When I wrote my last mail, I thought about replacing <line> and
<curve> with something along the lines of <svg:path>.  Not full SVG,
just <svg:path>.  To allow composite symbols, maybe also <svg:use>.
That should be fully sufficient for music--we don't need all this
fancy stuff like masks, patterns, clipping, gradients, animation and
the like.  SVG's line, polyline, polygon, circle, ellipse and rect
elements are convience elements that don't really give you anything
that path can't give you.  PostScript is happy without those.

I'd also lean towards a stricter subset of the path syntax that can
easily be parsed and rendered using any available 2D graphics
technology (PostScript/PDF, Windows' GDI+ or whatever they are using
nowadays, Apple's Quartz, Cairo, HTML canvas, whatever).  I'd maybe
restrict paths to the operators M,L, C and Z.  All other operators
are, again, convenience operators, except maybe for A/a.  However A/a
is omitted from the SVG Tiny/Mobile profile because it's the most
complex of the operators to implement[1].  On the rendering level, A/a
are usually broken down to approximating C operations anyway, so in
that sense it *is* a convenience operator.

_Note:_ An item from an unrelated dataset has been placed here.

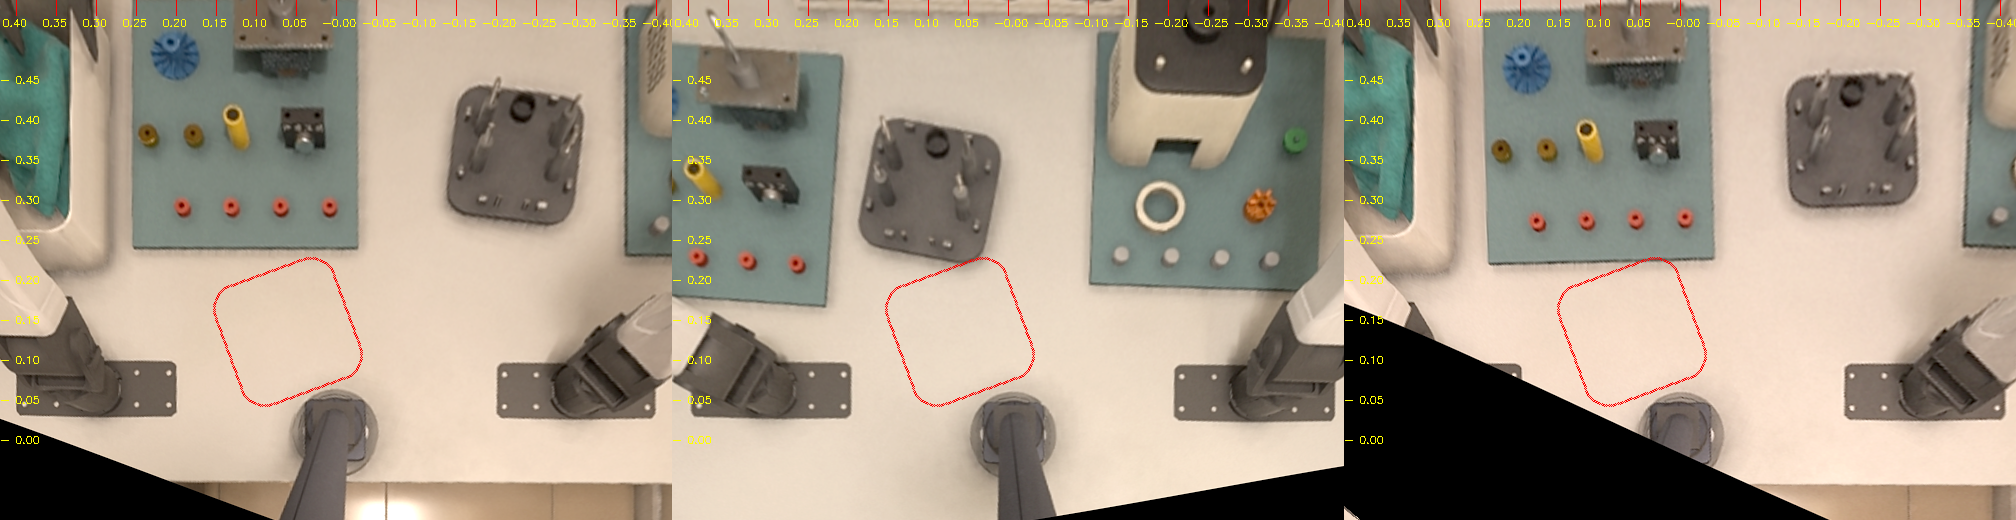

I'd also maybe restrict the filling rule to non-zero-winding, which
seems to be the more common one.

To facilitate parsing, I'd demand whitespace between each operator and
number.  SVG allows things like "M.5-4.1.2 3", but this compressed
syntax (which is legal) isn't always parsed correctly--namely by
librsvg, the SVG library that e.g. Wikipedia uses.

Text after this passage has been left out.